Because EMC is ultra-rare, evidence is scattered and practice varies. This review brings the best available data into one place: it clarifies that NR4A3-focused testing is pivotal for diagnosis, that radiotherapy meaningfully improves local control when margins are close or tumours are large, and that anti-angiogenic therapy such as pazopanib may be useful when chemotherapy fails. The paper provides numbers clinicians can use when counselling patients and planning care, helping to standardise management and inform shared decision-making in a disease where prospective trials are scarce.
Perspectives
EMC is characterised by NR4A3 rearrangement and behaves as an indolent-yet-metastatic sarcoma; practice still varies widely. This review matters because it reframes diagnosis around NR4A3-centred testing, in particular break-apart FISH on FFPE, which is practical for core biopsies and partner-agnostic.

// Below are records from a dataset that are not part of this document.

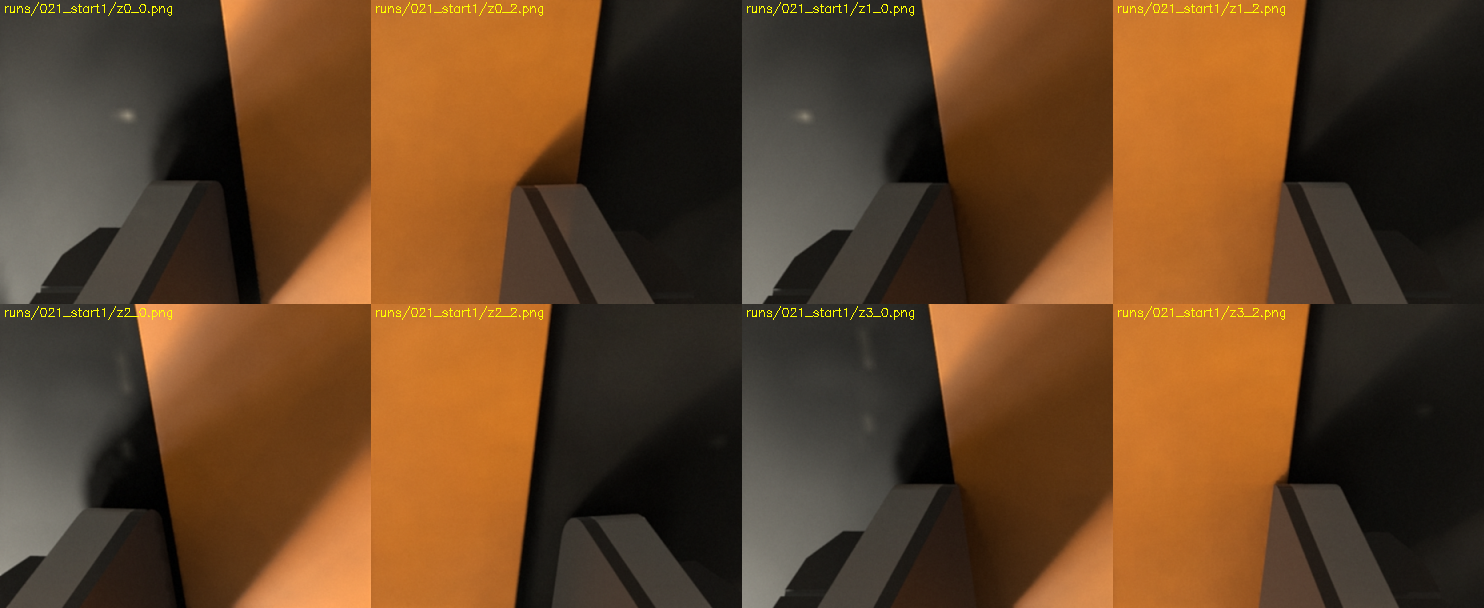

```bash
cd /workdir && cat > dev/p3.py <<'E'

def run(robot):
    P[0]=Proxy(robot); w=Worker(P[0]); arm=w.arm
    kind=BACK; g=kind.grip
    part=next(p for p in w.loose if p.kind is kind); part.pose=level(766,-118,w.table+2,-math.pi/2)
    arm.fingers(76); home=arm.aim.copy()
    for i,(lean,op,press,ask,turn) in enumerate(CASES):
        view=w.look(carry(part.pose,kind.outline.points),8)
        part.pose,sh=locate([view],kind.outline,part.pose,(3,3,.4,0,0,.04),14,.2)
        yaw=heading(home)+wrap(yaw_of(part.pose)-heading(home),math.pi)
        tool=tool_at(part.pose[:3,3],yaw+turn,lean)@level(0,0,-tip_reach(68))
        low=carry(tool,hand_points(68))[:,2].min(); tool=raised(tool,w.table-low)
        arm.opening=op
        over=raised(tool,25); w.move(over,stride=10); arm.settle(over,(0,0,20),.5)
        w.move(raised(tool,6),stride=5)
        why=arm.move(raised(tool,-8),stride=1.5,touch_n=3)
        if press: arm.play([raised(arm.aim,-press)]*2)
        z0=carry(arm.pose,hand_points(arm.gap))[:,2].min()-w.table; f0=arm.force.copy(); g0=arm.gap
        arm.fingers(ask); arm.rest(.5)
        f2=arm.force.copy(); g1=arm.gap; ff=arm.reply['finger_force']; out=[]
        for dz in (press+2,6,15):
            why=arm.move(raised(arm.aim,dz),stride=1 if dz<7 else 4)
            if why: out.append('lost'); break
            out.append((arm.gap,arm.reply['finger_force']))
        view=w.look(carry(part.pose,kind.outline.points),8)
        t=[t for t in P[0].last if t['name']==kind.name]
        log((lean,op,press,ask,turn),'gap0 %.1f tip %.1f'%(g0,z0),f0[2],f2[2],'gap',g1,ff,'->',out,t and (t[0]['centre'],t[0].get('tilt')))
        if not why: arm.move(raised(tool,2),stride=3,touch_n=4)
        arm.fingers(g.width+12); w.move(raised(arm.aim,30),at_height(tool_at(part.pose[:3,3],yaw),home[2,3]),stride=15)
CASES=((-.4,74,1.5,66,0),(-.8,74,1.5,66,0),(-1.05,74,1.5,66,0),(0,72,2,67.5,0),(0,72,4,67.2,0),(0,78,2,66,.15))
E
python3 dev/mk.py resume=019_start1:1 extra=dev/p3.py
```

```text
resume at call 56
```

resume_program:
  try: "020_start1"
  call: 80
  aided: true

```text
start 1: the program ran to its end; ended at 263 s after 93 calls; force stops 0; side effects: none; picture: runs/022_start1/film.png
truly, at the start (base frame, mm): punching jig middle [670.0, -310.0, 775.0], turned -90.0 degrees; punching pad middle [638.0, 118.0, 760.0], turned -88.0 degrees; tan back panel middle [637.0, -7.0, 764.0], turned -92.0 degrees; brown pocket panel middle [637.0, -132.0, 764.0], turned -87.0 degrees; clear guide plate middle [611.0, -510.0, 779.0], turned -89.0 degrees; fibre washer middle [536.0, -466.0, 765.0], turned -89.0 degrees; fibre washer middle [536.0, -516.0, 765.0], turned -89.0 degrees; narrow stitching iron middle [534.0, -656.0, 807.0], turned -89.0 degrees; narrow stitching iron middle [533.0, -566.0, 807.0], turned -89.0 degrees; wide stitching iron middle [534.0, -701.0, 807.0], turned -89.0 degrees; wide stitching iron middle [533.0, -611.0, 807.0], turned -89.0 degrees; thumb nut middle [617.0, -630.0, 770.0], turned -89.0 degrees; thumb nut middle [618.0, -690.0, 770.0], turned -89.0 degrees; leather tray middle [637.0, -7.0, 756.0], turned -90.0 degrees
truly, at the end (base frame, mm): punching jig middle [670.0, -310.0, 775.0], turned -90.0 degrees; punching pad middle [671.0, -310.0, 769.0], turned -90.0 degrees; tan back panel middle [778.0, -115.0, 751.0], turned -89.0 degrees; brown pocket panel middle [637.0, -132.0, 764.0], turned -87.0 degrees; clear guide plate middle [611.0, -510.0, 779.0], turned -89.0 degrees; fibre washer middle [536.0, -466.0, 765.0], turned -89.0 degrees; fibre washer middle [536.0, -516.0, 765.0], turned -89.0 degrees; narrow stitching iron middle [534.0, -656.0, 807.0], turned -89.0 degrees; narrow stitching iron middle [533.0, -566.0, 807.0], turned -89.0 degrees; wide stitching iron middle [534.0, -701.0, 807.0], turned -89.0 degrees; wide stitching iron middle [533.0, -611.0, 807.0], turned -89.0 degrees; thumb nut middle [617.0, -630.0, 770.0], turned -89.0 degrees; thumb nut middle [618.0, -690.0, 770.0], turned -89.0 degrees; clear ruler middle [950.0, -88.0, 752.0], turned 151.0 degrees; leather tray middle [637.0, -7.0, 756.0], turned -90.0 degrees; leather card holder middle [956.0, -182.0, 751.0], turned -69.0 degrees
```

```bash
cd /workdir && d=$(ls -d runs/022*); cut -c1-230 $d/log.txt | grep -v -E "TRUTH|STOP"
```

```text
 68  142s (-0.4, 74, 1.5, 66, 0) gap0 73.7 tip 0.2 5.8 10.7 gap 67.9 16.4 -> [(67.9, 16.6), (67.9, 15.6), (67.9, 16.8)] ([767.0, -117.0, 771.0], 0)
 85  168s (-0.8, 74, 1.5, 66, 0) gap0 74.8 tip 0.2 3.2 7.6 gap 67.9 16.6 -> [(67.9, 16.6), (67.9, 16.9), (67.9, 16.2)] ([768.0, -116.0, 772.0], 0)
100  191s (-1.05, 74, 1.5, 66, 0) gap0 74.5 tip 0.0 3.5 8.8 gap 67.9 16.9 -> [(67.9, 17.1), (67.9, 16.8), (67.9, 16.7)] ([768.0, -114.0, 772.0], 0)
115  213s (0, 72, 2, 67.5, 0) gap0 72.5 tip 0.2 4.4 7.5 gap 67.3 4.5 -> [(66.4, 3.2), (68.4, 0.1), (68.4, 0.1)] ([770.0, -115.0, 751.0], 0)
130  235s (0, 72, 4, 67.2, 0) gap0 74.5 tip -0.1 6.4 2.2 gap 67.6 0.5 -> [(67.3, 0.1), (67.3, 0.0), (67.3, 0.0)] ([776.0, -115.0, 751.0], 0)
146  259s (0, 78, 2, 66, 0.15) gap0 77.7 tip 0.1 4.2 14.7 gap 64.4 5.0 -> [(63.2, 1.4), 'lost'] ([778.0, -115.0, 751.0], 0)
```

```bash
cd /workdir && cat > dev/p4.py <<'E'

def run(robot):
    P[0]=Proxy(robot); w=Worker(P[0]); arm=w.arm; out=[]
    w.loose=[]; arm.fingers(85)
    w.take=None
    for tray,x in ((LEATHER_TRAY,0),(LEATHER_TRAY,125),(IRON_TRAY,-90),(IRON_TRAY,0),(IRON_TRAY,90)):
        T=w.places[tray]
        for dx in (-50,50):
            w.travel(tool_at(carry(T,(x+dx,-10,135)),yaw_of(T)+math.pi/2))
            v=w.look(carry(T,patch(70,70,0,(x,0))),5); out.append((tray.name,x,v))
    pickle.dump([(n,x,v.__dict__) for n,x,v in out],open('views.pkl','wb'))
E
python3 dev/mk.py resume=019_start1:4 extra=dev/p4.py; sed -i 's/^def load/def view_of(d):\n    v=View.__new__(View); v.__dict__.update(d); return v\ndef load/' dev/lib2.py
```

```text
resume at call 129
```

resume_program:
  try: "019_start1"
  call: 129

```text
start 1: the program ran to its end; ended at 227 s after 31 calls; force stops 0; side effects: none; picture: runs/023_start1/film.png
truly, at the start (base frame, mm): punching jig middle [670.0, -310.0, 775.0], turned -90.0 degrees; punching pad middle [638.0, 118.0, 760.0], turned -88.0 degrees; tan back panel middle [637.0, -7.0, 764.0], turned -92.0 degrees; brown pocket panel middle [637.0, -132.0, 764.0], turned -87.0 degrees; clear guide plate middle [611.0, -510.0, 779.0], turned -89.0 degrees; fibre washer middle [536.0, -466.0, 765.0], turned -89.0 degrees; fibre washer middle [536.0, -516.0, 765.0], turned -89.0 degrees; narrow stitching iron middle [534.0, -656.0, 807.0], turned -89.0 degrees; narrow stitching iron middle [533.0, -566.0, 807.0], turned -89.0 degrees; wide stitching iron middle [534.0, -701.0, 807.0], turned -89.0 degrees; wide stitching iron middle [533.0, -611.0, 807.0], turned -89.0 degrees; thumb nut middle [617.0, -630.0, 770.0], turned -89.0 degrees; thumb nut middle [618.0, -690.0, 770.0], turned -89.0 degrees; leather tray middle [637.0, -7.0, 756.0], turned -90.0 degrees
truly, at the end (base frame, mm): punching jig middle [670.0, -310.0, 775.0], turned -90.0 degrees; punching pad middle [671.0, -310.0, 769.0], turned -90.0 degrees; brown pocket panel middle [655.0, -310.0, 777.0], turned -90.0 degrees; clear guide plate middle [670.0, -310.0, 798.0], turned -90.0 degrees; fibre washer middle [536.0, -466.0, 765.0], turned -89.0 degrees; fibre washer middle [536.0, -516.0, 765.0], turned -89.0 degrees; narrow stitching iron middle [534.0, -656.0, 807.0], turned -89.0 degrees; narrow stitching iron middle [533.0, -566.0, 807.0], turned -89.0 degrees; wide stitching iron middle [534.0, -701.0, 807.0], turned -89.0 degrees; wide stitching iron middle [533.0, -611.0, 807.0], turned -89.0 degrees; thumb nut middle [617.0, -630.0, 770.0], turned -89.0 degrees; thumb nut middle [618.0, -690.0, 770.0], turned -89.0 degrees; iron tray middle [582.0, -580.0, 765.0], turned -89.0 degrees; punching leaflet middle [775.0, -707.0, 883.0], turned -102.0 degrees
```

It also clarifies that surgery plus radiotherapy improves durable local control compared with surgery alone, guiding margin-aware planning in MDT settings. For systemic therapy, the field needs realism: anthracycline-based chemotherapy offers disease control in a subset but few deep responses, whereas pazopanib shows EMC-specific activity with ORR 18% and median PFS 19 months, suggesting a post-anthracycline standard.
Piotr Remiszewski
Maria Sklodowska- Curie National Research Institute of Oncology
Read the Original
This page is a summary of: From pathogenesis to the patient’s bedside: a comprehensive review of extraskeletal myxoid chondrosarcoma, Journal of Cancer Research and Clinical Oncology, October 2025, Springer Science + Business Media,
DOI: 10.1007/s00432-025-06316-5.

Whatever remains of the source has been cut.